Complete support from Rays’ Owner Stuart Sternberg, from learning of Wills’ passing, is something that Freed is clearly appreciative of. It helped Freed to move on in his life.

Freed and Wills had known each other since the 1990s when they both were working in the minor leagues. Freed honed his craft with a resume that includes working five years on the Double-A level in Trenton, New Jersey, and four seasons with Triple-A Pawtucket (Rhode Island).

After being friends and booth mates for nearly two decades, with Wills’ sudden passing, Freed couldn’t say goodbye.

As Freed says, it was quite a process to once again have the Rays’ radio team back operating as a trio. As would be expected many audition tapes; links to applicants’ calling of balls and strikes came to ownership. Naturally, ownership wanted someone who seemed to be the right fit with the group.

“You want to take your job seriously, not yourself,” according to Freed’s approach on the airwaves.

The loss of Wills and the necessity of having to welcome a ‘newbie’ to the team was a tough situation for all involved. By late June, as Freed labels the newest member of Tampa’s radio team was selected - “a really good pick.”
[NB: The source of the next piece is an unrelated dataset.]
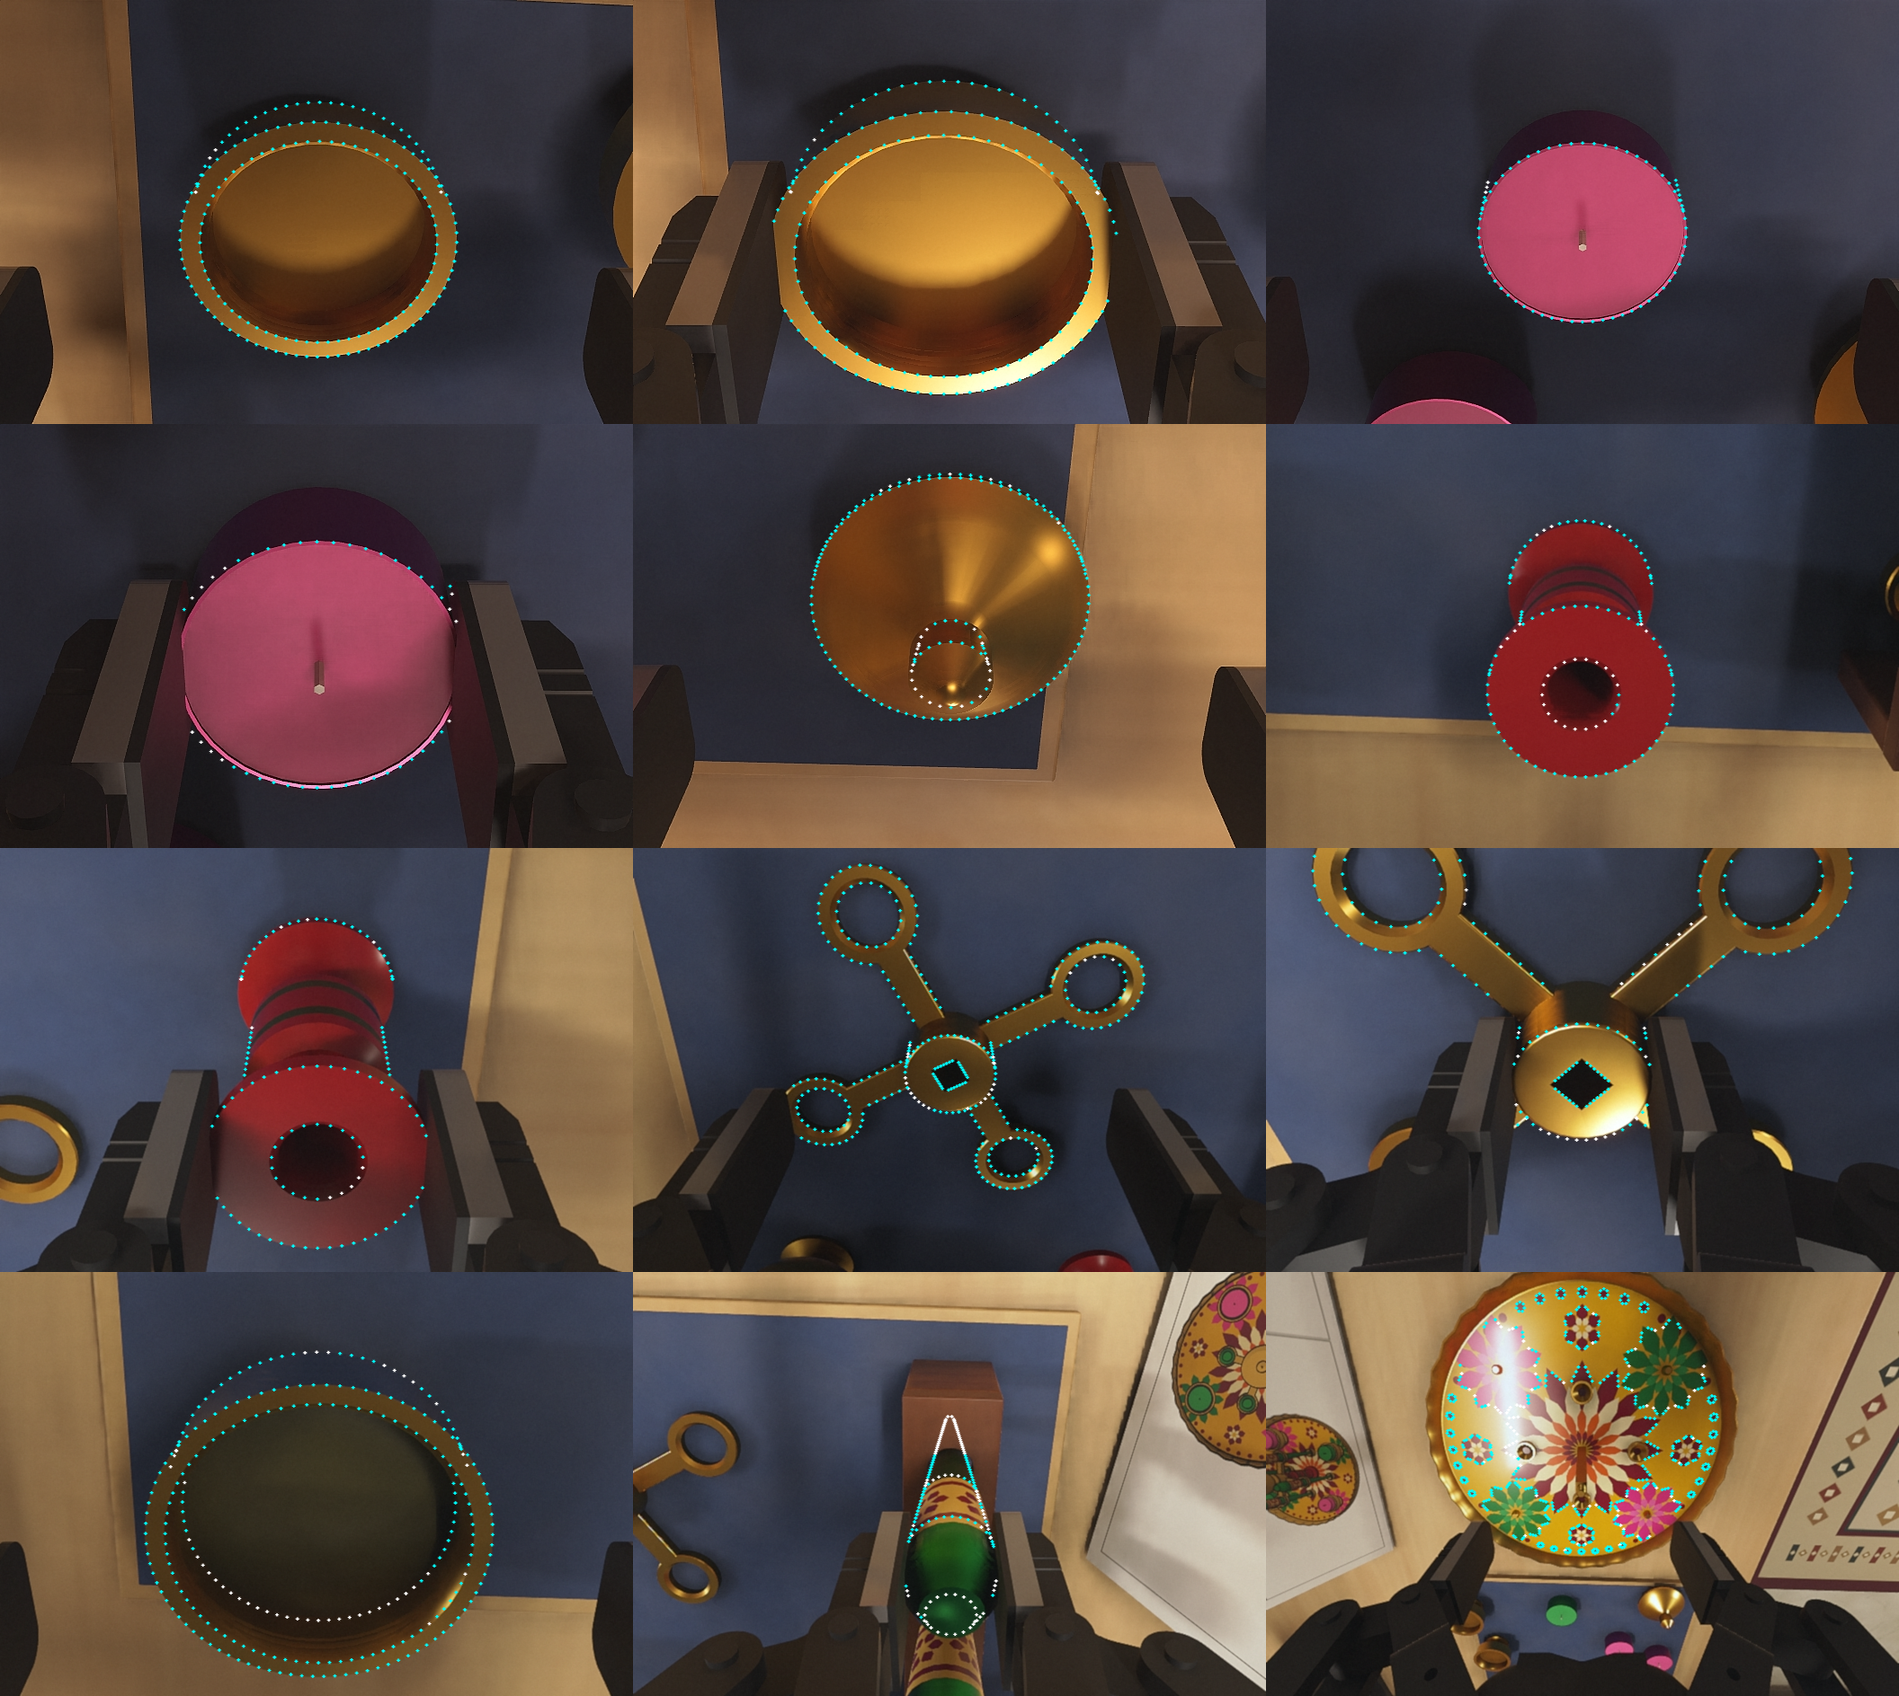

Chris Adams-Wall arrived. With more than eight years of radio duty with Tampa’s Double-A affiliate – the Montgomery (AL) Biscuits, like Solondz who came up the minor league ranks including eight seasons with Triple-A Durham (NC) before getting the call to Tampa, he had earned his stripes to the MLB level.

With Solondz doing play-by-play, providing in-game analysis, and producing This Week In Rays Baseball, Adams-Walls' arrival meant the veteran of 11 seasons of the Rays’ broadcast team could finally begin to concentrate on his new, primary duties.

Some semblances of broadcast normalcy could develop.

With all three members of the team having an affinity for the minor leagues, where they learned how to do their jobs right, the fit seems to be working.

Spring training promises to have a more routine flavor than the start of 2023’s camp. Charlotte Sports Park, Tampa’s facility on El Jobean Road in Port Charlotte wasn’t available beginning last February. Suffering significant damage due to Hurricane Ian the previous September, the Rays opened camp at the ESPN Wide World of Sports Complex in Orlando until March 1.

From March 1 until departing for Detroit at month’s end, the Rays shifted training to their permanent home in Tampa – Tropicana Field. This will not be repeated for Freed, Solondz, and Adams-Wall.

The Rays’ 99-63 regular season record and 15-14 spring win-loss record are in a distance, as all prepare for what lies ahead in 2024.

Turning the page on those who touch our lives is difficult but necessary to keep on keeping on. An off-season of private healing time for Freed, whether driving alone or pouring over ongoing postseason stats, however, he sees fit, the coming months are extremely important to this man who talks for a living.

Spring training truly is a season of rebirth; where all is possible, and when excitement brews – especially, once more, for the Tampa Bay Rays’ radio team.